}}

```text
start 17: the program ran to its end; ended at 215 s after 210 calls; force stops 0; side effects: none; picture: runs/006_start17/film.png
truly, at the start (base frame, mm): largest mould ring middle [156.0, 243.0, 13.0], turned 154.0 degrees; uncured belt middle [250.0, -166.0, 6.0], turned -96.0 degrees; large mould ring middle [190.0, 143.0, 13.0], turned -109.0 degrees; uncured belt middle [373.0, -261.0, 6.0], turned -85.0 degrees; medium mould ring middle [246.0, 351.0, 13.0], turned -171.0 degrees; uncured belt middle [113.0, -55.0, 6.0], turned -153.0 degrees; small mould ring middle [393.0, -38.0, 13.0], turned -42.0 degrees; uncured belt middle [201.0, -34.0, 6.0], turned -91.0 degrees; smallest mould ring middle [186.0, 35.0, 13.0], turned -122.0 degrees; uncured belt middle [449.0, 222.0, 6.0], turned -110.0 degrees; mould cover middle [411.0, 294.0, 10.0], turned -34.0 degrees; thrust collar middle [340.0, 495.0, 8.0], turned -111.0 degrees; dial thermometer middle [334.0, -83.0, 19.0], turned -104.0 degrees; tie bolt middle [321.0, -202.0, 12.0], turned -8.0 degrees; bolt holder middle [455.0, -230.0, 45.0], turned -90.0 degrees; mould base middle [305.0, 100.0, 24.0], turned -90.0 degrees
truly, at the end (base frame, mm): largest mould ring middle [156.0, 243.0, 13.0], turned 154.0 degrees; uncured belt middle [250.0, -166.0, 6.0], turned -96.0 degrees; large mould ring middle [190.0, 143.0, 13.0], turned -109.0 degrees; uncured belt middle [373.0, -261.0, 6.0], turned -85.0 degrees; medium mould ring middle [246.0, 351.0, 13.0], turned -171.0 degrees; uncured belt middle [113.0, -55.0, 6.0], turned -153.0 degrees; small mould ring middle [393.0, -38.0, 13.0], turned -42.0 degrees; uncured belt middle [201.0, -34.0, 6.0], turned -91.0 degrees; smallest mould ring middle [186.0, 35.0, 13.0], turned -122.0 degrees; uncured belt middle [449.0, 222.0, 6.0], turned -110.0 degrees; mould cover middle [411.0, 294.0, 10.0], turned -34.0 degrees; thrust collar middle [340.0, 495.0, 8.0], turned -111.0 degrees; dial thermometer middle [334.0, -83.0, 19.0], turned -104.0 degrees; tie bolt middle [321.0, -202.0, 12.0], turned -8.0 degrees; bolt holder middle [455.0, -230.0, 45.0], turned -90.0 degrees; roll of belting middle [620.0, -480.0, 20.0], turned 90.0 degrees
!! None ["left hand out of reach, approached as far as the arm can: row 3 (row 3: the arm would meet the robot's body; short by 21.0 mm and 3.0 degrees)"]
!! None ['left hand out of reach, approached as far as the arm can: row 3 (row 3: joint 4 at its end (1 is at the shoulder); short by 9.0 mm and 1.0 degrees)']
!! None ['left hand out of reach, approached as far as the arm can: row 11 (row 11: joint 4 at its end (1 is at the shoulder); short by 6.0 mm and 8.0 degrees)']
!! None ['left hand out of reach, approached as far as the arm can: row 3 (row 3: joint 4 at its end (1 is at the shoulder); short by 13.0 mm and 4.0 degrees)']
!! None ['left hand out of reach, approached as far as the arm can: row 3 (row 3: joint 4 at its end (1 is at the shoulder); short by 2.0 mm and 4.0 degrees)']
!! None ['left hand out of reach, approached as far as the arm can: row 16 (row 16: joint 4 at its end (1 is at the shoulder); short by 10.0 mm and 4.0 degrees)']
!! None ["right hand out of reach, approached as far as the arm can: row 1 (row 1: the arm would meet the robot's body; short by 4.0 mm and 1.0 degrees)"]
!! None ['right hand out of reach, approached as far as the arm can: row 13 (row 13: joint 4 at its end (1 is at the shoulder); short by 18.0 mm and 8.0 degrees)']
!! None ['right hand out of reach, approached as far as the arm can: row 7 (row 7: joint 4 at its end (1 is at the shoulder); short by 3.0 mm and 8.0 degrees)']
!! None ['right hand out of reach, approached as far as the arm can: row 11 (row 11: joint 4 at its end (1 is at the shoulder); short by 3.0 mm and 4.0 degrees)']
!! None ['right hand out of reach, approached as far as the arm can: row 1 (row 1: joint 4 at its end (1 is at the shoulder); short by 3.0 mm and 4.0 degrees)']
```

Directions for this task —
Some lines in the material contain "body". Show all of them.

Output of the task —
!! None ["left hand out of reach, approached as far as the arm can: row 3 (row 3: the arm would meet the robot's body; short by 21.0 mm and 3.0 degrees)"]
!! None ["right hand out of reach, approached as far as the arm can: row 1 (row 1: the arm would meet the robot's body; short by 4.0 mm and 1.0 degrees)"]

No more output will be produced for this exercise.